Peter showed no sign of falling in love in return. Both he and his grooms showed Jane and Lisa the utmost respect. Jane knew she must be grateful for this and quelled the regrettable part of her that seemed, mysteriously, to be wishing the contrary. She kept Lisa always by her side and guarded her tongue, to the point, she sometimes thought, of seeming dull and prim. On the morning of the ninth day, she came home.
When she was once more within sight of the Exmoor hills, she felt a relief so great that she could almost have fallen from the saddle to kiss the ground beneath. It was raining, but the soft drizzle of Somerset felt like a caress. The very village seemed to welcome her. She looked with delight at the tower of St. Anne’s church, built of pale Caen stone, imported for the purpose long ago by one of Jane’s own forebears. And there on its knoll stood Clicket Hall, which was similar to Allerbrook House but older, the battlements of its small tower more genuine looking and less ornamental than Allerbrook’s.
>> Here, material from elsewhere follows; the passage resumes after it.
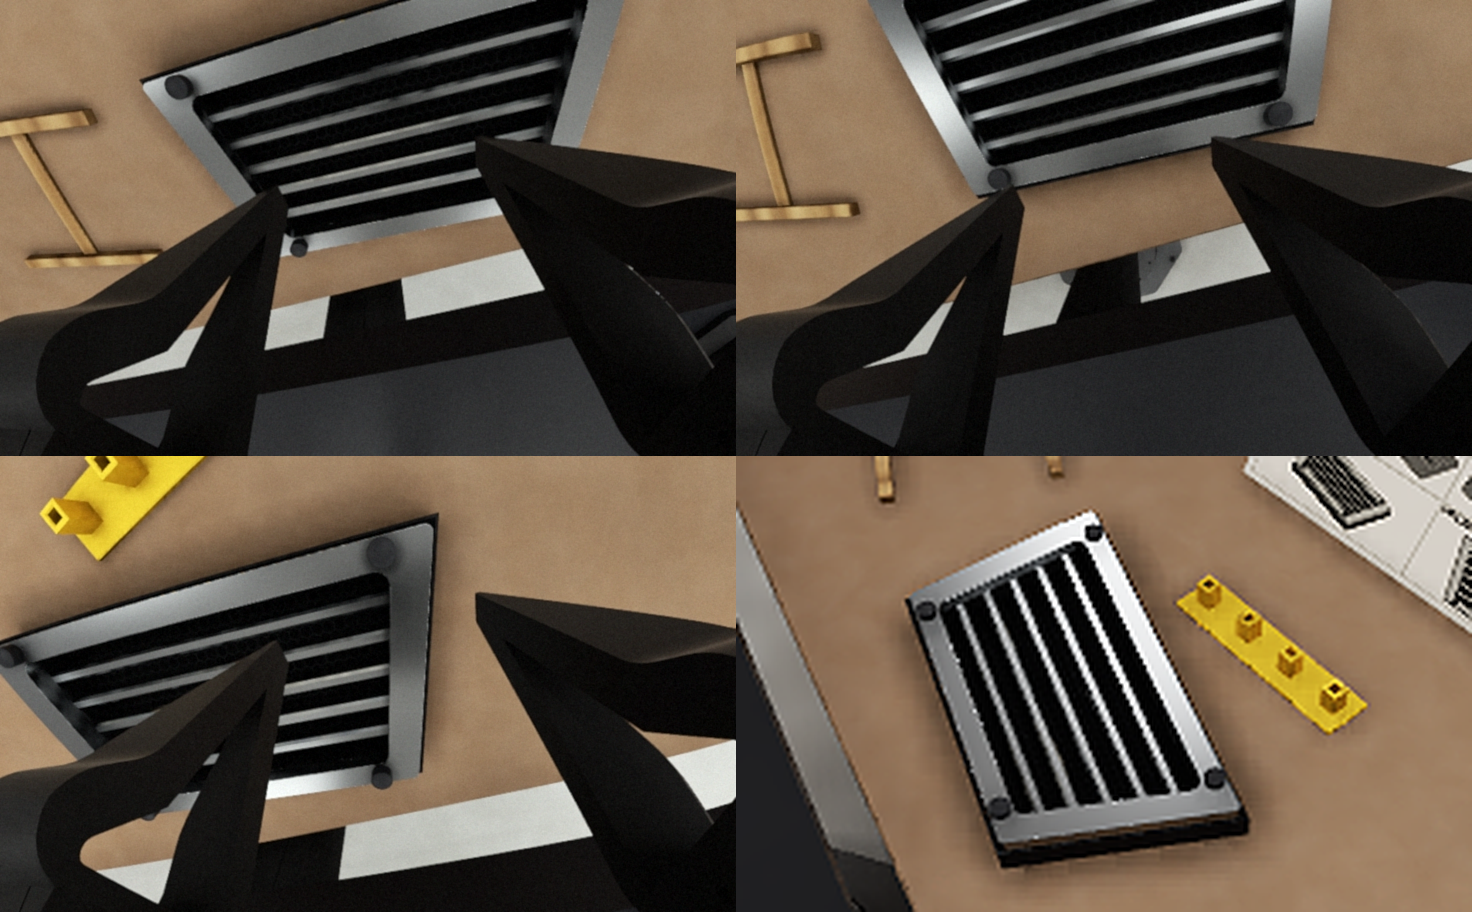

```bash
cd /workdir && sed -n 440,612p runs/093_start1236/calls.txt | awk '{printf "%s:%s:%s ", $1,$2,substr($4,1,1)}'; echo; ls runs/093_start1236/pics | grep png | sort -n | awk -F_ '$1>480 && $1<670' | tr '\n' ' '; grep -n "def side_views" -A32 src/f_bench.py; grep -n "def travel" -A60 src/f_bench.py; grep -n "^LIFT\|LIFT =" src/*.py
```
Even the thatched houses of the village seemed to smile at her. This was home. She would never go back to the court. The king would probably turn his attention to poor little Kate Howard now and she pitied the girl, but Kate must look after herself. Jane Sweetwater had escaped, and forever.
They started up the combe under the dripping trees, the pinkish mud of the track squelching beneath the horses’ hooves and splashing up their legs. The main track to Allerbrook House led off to the left about two-thirds of the way up to the ridge. Then the house was in sight, with smoke drifting from the chimneys. “Home!” said Jane ecstatically. Peter, who had a bigger horse, looked down at her and laughed.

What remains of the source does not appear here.